Tran: Yes. Utah needs an all-of-the-above energy strategy focused on abundance. That means moving forward on small modular nuclear reactors for clean, reliable baseload power. It means cutting permitting delays on natural gas and expanding transmission infrastructure. It means developing Utah’s own energy resources instead of depending on federal policy that changes with every administration. I support private-sector innovation in renewables where they make economic sense. I oppose federal green mandates that drive up costs for families and businesses. Utah should be producing more energy, not less.

Wanlass: Yes. Nuclear is the best option, but does require a lot of water. Coal and natural gas generation should also be encouraged and used.

In 2018, voters narrowly passed the Better Boundaries initiative, creating an independent redistricting commission and prohibiting partisan gerrymandering. The Legislature’s attempts to significantly weaken the Better Boundaries initiative spawned years of litigation, culminating in a court adopting new congressional boundaries. Who should be responsible for drawing Utah’s political boundaries? Why?

Tran: The Utah Constitution gives this responsibility to the Legislature, and I think that is the right answer. Elected officials are accountable to voters in a way that appointed commissions are not. If legislators draw bad maps, voters can remove them. That accountability matters. What I do insist on is transparency in the process. Criteria should be public. Hearings should be real. Maps should reflect communities, not political convenience. Representative government works when the people drawing the lines have to answer to the people living inside them.

Wanlass: The Utah Constitution gives that authority to the Legislature and they should be the entity to do it.

Is there an imbalance of power between the Legislature and the courts? If so, what should be done about it?

Tran: Yes, and it is a real concern. Judges interpret law. Legislators make it. When courts start making policy decisions that belong to elected representatives, that shifts power away from the people. I support clear legislative action to define the boundaries of judicial authority where the constitution allows it. I also support stronger legislative oversight tools so that the elected branch can push back when courts overstep. This is not about any single ruling. It is about maintaining the structure of representative government that Utah was built on.

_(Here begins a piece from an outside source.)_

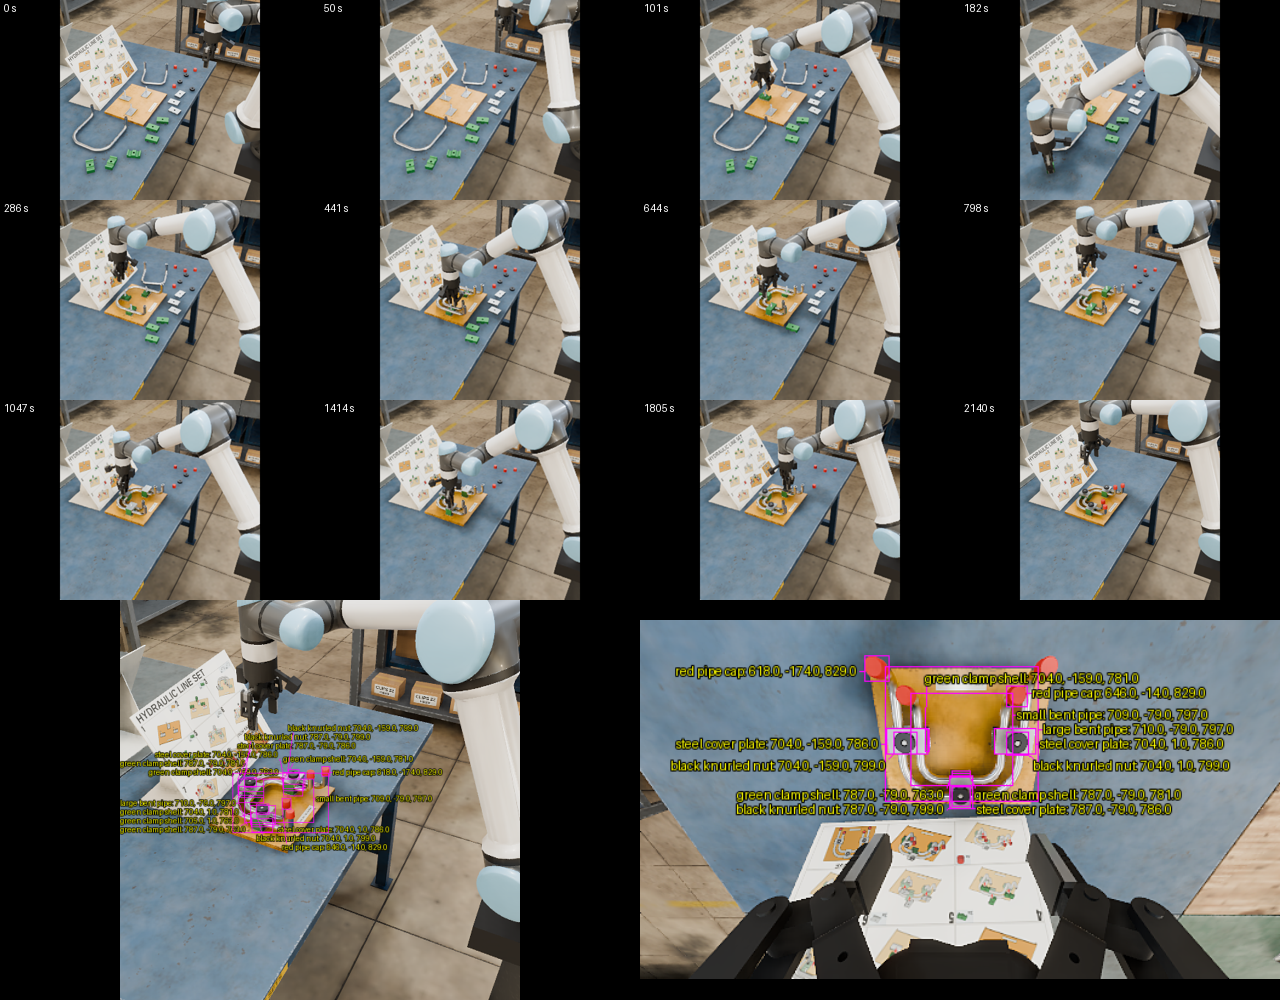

Wanlass: I don’t know that there is an imbalance, per se. It is a system of checks and balances. Judges should be reviewed and scored based on their adherence to the constitution, and that data should be easily readable and accessible to the public.

What do you believe is the most pressing issue before voters this year? What can be done to address it?

Tran: Affordability. But not just prices. It’s the weight of government on people trying to get ahead. Regulations that strangle small businesses before they get started. Red tape kills the entrepreneurial spirit that built this country. Families living paycheck to paycheck, not because they are not working hard enough, but because government keeps taking more and making everything cost more. I will fight to cut the regulatory burden on small businesses, eliminate wasteful spending and push for real tax relief, including cutting the Social Security tax so seniors can keep more of what they earned.

Wanlass: The most pressing issue I see is corruption or perceived corruption all through the Utah government — from the governor to the Legislature to the courts. The second is the Great Salt Lake and the need to save it.